One advantage to 3d6 is it tends to limit skill growth. A +1 on a d20 system always adds a +5% increase. A +1 on a 3d6 adds a variable number. About 12% for 10->11. About 3% for 16-17. None over 18. At some point, most min-max players will decide that increasing a 10 is better then spending that increase on a very minor improvement.
 

In Sundered Isles (Ironsworn: Starforged expansion), there is an optional rule that (I think) does exactly what you are talking about. The optional rule assigns to the d10stwo moons of the world, Cinder and Wrath.

From the free sampler pdf (pg 7):

Cinder is hot: aggressive, passionate, resolute, physical. Wraith is cool: careful, mysterious, cunning, unearthly. On a match, choose which has the most influence.
Oh, cool. I had not looked at Sundered Isles.
 

Put me in the d100 roll under camp. It's absolutely perfect having the percentage chance of success written right on the character sheet. Tell me the odds! I also like the d20 roll under as well, though I think the lower granularity can be an issue over very long campaigns if constant growth is something one is after. The roll under mechanics also have lots of variations of how to do critical/fumble options, as well as ways to implement modifiers, and different ways to do opposed rolls. d100 roll under is a very diverse core mechanic.
 

Another mechanic I really liked from the 90s was Fading Suns "roll high without going over" system. It was technically roll under, but the higher you rolled the more successes you got, as long as you still rolled under the TN.
 

Who wants to fit story events and outcomes to a normal distribution?

Me.

If all you care about is binary success/failure than a linear distribution (e.g. d20 vs. DC) is fine.

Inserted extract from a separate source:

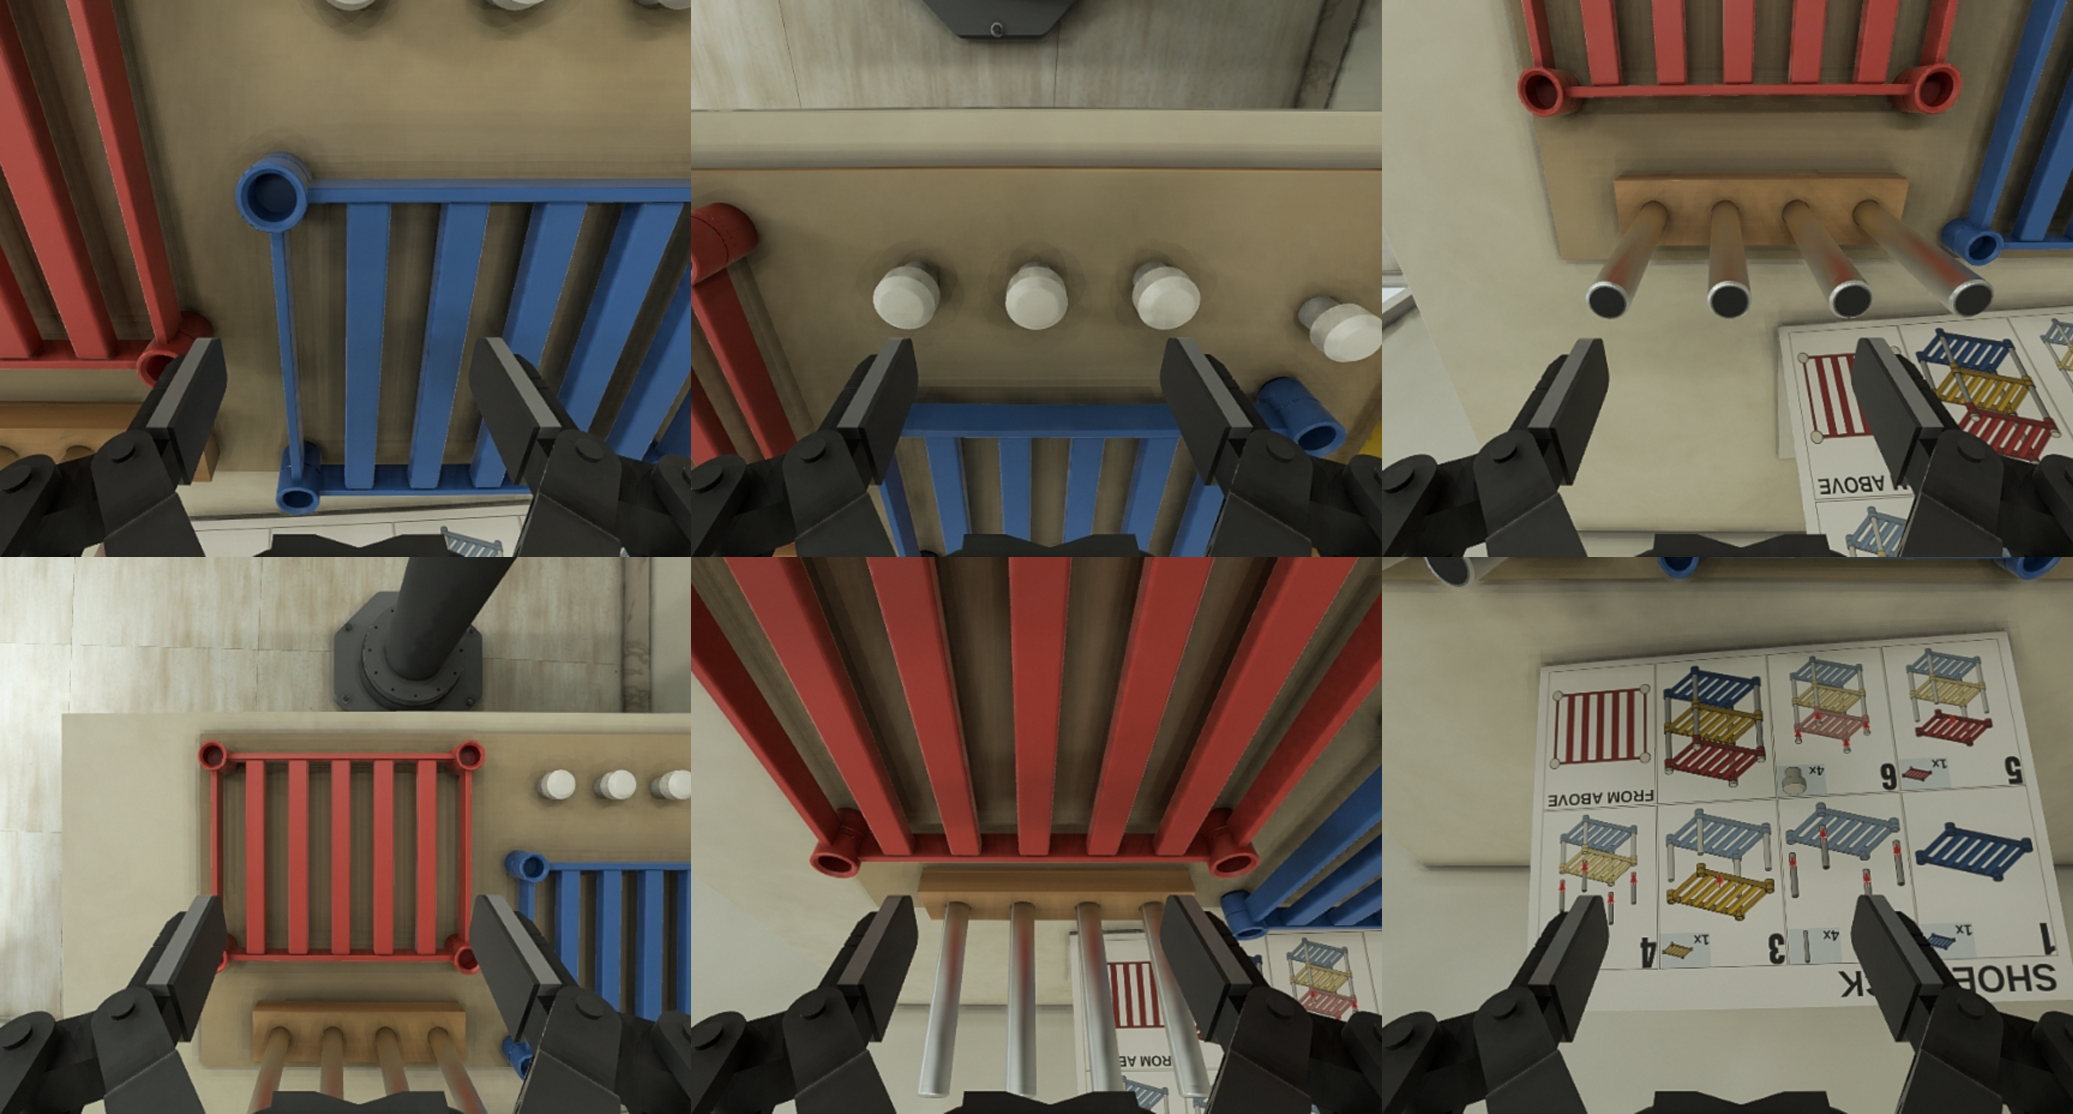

But if you want degrees of success, then a normal distribution gives you the ability to have extreme outcomes that are much less likely than 5% (which isn't that unlikely). For example, with 3d6 the two extreme ends (3 and 18) are a little less than 1/10th as likely as 1 or 20 on a d20.

One way that sometimes gets replicated with d20 is "exploding dice". E.g., roll a crit and roll again. Or roll max damage and roll again. But that's really just a dice pool with a normal distribution...in multiple steps.

That's why.
 

Another mechanic I really liked from the 90s was Fading Suns "roll high without going over" system. It was technically roll under, but the higher you rolled the more successes you got, as long as you still rolled under the TN.

I've seen this referred to as a "blackjack" system in more than one place. Both Mythras and Eclipse Phase use D100 versions of it.
 


Another mechanic I really liked from the 90s was Fading Suns "roll high without going over" system. It was technically roll under, but the higher you rolled the more successes you got, as long as you still rolled under the TN.
Im playing this right now. There is also a focus point pool you can adjust slightly your chances of success. So, the degree of success is kinda baked into the meta point pool.